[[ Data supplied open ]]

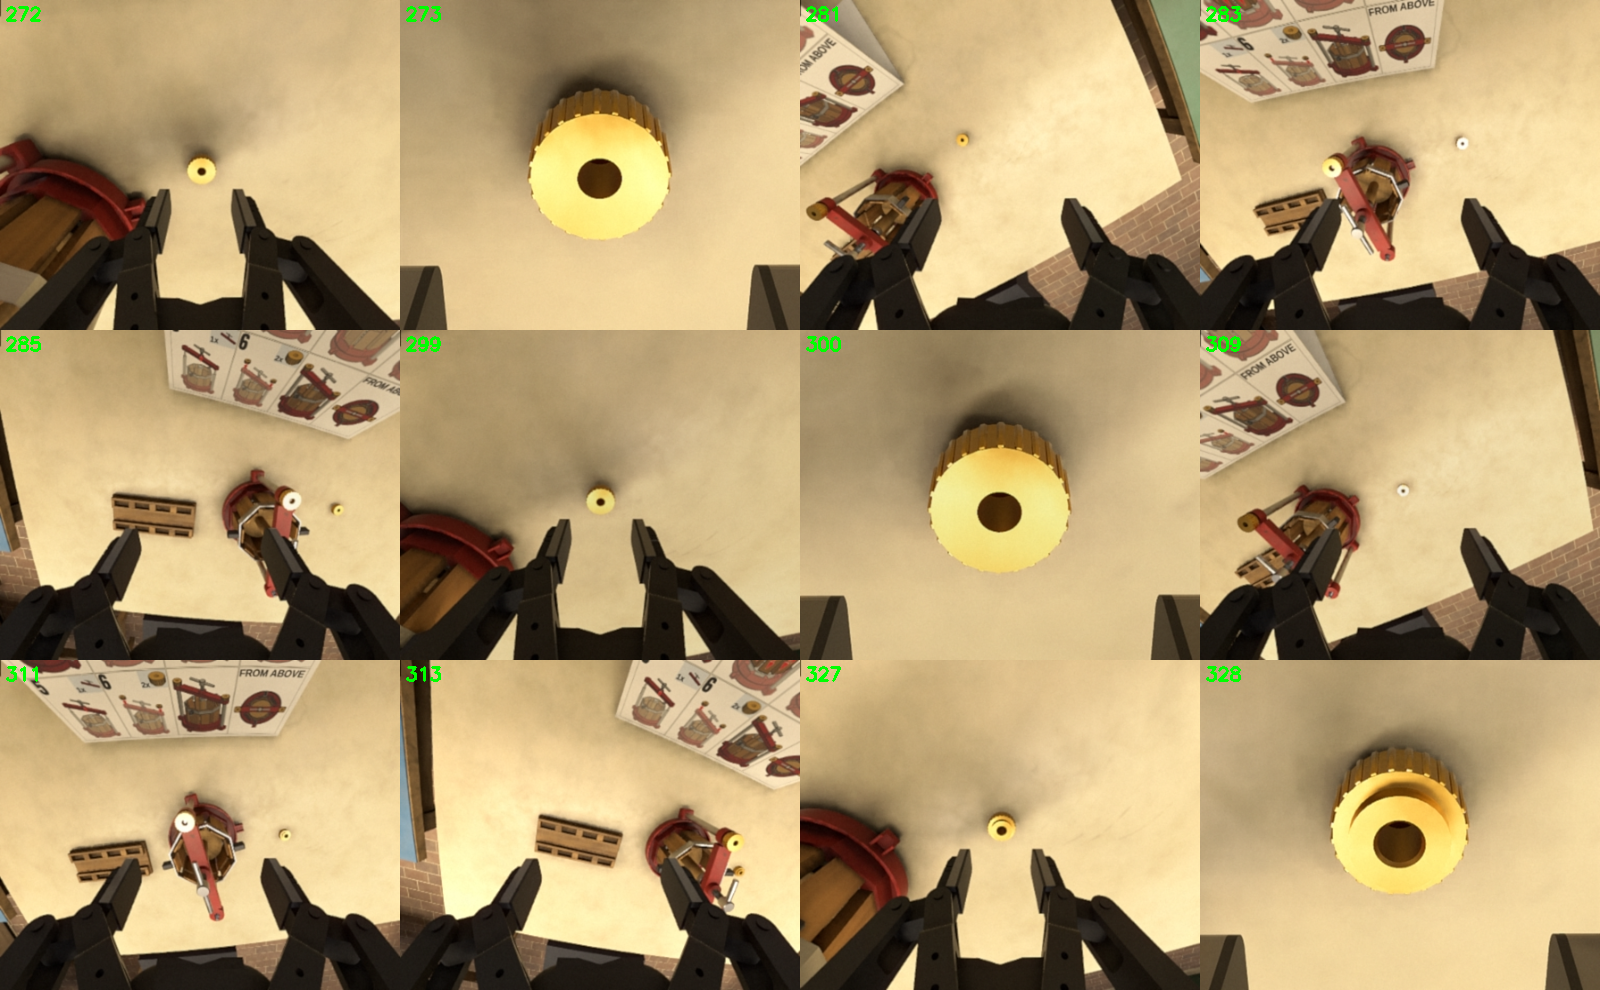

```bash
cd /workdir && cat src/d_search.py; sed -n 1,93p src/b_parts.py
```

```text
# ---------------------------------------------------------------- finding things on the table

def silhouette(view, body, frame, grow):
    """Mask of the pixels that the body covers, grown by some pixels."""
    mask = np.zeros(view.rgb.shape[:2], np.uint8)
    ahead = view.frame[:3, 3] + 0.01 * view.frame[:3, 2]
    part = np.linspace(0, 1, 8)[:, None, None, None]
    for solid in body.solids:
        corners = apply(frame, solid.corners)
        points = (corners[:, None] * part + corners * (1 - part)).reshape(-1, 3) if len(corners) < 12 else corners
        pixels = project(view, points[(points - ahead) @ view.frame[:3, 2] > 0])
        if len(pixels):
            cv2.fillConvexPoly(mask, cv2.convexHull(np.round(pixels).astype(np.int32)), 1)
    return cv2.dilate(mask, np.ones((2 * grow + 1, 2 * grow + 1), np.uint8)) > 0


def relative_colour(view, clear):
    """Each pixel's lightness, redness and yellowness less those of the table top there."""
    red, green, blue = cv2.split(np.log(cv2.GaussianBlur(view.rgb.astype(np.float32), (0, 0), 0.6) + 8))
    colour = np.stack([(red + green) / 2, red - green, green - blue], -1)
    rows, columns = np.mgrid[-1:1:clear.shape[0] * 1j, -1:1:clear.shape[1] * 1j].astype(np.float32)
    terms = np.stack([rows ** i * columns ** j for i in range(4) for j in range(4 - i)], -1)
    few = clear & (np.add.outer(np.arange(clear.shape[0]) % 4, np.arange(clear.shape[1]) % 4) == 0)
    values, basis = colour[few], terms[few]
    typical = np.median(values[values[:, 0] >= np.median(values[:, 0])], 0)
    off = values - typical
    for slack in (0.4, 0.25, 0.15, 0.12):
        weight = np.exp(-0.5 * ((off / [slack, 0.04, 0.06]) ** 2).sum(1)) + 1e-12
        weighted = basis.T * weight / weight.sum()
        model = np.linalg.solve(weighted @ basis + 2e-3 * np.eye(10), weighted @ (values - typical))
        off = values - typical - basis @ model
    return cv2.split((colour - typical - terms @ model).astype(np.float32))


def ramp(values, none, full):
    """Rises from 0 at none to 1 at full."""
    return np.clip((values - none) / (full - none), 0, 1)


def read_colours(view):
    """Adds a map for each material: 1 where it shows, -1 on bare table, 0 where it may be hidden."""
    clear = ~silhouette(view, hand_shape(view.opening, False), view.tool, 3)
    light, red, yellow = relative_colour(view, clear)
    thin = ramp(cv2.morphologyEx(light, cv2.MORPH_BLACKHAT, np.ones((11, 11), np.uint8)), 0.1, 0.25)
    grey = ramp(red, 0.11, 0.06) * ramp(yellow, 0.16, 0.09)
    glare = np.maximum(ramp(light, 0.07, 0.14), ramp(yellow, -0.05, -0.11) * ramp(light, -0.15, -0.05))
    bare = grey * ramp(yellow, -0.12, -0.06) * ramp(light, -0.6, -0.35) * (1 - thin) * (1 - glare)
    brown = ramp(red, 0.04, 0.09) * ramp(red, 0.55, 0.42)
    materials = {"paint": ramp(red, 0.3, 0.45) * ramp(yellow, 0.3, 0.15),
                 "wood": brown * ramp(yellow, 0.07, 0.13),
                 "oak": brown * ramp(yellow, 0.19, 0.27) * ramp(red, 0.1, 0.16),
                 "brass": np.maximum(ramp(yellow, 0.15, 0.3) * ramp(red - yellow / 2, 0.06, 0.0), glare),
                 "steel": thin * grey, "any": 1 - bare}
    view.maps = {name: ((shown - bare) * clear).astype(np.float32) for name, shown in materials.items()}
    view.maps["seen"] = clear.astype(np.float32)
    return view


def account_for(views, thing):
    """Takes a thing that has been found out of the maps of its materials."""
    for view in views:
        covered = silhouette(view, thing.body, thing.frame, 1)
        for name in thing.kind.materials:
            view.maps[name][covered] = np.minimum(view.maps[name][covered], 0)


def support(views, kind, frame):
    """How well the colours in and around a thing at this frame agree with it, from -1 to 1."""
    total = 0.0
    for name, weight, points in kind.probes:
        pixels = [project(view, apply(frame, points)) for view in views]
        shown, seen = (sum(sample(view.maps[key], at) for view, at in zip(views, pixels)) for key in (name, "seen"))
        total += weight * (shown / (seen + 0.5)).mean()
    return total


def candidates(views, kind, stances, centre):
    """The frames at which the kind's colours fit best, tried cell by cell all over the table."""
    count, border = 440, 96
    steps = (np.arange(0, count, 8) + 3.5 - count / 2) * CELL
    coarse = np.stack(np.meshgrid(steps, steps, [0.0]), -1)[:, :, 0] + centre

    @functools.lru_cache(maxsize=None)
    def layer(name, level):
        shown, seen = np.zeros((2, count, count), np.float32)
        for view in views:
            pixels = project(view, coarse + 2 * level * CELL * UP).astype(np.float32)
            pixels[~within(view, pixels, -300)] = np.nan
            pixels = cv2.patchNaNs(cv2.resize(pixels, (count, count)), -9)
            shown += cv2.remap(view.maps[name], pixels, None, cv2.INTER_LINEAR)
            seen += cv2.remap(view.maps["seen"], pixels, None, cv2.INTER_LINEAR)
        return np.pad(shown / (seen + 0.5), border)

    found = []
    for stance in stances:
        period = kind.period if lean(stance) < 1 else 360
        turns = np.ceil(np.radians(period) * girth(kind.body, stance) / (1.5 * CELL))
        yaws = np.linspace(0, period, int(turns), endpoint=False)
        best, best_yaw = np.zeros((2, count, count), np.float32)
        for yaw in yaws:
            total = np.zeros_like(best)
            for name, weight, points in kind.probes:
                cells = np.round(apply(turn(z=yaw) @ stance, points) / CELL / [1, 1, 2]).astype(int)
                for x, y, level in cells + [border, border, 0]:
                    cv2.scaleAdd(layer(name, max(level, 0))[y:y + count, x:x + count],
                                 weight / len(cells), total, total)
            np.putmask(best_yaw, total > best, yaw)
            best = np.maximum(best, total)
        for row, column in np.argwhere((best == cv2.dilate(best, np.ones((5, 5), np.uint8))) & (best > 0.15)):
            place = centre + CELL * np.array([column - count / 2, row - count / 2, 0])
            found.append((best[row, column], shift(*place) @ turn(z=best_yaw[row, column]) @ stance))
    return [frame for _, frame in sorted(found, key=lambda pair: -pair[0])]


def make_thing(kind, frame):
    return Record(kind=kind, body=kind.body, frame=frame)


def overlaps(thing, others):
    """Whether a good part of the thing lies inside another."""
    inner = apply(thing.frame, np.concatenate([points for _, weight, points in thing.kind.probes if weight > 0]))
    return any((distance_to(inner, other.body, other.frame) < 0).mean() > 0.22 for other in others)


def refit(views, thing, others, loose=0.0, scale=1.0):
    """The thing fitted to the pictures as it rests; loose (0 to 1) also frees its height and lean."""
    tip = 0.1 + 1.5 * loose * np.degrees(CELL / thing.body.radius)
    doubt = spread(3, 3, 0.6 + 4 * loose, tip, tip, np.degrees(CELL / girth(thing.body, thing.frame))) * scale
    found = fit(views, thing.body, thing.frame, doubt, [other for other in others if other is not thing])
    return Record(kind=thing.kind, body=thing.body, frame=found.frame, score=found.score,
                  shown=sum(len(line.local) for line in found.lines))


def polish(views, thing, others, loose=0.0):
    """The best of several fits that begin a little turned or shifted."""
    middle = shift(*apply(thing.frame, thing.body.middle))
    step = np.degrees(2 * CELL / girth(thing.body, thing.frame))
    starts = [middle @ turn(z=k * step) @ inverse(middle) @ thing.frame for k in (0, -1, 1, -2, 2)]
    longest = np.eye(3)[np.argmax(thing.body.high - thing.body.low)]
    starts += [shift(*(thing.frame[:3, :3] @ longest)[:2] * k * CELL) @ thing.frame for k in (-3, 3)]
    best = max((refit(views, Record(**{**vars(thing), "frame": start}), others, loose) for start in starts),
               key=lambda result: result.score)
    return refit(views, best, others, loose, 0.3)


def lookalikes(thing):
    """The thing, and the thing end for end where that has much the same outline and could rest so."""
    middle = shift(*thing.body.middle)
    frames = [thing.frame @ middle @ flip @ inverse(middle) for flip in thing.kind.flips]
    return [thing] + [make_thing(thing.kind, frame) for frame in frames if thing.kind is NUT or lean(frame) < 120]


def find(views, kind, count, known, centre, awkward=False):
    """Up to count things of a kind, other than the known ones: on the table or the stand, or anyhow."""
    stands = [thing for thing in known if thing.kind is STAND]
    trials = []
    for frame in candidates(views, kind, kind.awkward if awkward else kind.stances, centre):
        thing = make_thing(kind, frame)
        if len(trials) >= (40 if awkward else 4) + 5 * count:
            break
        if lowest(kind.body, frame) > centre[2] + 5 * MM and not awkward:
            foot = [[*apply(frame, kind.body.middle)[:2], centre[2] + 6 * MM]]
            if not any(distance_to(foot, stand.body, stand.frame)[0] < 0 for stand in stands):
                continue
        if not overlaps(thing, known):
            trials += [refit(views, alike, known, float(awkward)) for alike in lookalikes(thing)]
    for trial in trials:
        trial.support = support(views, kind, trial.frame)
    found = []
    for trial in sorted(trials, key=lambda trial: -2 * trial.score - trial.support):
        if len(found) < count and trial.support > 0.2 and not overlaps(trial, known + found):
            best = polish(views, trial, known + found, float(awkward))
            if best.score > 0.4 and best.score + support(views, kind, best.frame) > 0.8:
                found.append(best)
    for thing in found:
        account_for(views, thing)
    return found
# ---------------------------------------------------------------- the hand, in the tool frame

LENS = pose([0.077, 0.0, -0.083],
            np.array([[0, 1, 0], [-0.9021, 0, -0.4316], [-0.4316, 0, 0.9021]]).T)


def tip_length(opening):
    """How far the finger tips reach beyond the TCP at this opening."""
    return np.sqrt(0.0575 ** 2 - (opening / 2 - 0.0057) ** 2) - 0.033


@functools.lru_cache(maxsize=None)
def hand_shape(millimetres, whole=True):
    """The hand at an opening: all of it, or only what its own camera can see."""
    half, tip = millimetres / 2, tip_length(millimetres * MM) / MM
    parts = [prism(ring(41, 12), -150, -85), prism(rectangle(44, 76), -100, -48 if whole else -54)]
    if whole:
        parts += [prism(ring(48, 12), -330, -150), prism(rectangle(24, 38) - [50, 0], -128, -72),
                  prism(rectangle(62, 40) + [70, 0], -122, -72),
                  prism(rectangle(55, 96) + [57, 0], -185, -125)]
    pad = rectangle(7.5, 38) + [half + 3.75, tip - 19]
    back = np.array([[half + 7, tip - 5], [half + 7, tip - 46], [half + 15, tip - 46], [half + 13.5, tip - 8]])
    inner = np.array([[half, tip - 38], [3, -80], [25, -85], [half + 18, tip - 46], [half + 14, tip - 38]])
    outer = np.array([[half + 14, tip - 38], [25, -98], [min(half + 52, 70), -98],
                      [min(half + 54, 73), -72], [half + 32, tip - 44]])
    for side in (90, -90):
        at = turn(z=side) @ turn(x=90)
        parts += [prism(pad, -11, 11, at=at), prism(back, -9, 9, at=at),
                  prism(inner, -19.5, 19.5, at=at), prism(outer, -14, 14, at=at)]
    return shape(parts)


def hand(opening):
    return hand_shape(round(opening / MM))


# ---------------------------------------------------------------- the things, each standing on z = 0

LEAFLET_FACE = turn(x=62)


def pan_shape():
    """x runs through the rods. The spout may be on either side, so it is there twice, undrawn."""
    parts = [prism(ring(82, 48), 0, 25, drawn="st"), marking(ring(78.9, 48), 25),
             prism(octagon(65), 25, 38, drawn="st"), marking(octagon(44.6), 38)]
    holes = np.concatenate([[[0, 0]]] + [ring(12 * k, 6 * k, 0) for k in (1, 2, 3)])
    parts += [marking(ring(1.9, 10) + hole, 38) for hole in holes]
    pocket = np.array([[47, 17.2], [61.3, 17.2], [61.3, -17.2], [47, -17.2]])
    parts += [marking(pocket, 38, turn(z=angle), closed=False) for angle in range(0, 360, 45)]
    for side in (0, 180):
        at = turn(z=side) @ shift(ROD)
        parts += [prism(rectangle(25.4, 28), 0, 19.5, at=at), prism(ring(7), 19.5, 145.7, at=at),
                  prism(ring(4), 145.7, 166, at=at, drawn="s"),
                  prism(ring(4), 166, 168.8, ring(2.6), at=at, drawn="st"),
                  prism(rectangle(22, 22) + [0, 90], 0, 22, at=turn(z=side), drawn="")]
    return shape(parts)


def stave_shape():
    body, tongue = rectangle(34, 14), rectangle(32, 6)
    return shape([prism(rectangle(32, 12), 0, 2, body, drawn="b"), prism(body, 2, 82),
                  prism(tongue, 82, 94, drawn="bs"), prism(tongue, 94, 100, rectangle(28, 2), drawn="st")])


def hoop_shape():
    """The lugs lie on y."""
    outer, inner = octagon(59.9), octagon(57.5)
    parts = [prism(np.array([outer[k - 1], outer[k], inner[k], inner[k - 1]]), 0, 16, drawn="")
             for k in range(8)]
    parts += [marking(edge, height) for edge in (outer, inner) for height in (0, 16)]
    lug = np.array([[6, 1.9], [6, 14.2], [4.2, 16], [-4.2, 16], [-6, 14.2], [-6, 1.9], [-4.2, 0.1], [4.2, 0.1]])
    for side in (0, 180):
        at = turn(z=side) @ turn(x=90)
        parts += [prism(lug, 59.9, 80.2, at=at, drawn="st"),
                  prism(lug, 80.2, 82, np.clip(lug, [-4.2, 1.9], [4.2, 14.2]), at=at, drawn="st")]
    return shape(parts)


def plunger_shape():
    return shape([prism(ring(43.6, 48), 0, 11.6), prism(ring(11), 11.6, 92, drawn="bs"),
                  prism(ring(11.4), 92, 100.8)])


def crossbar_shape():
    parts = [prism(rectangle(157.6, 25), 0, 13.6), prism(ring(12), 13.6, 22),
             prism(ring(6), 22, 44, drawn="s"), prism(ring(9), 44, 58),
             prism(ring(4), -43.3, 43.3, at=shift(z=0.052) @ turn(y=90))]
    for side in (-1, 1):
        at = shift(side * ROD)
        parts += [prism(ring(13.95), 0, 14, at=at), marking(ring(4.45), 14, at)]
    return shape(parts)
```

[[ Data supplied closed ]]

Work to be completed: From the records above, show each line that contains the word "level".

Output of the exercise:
    def layer(name, level):
            pixels = project(view, coarse + 2 * level * CELL * UP).astype(np.float32)
                for x, y, level in cells + [border, border, 0]:
                    cv2.scaleAdd(layer(name, max(level, 0))[y:y + count, x:x + count],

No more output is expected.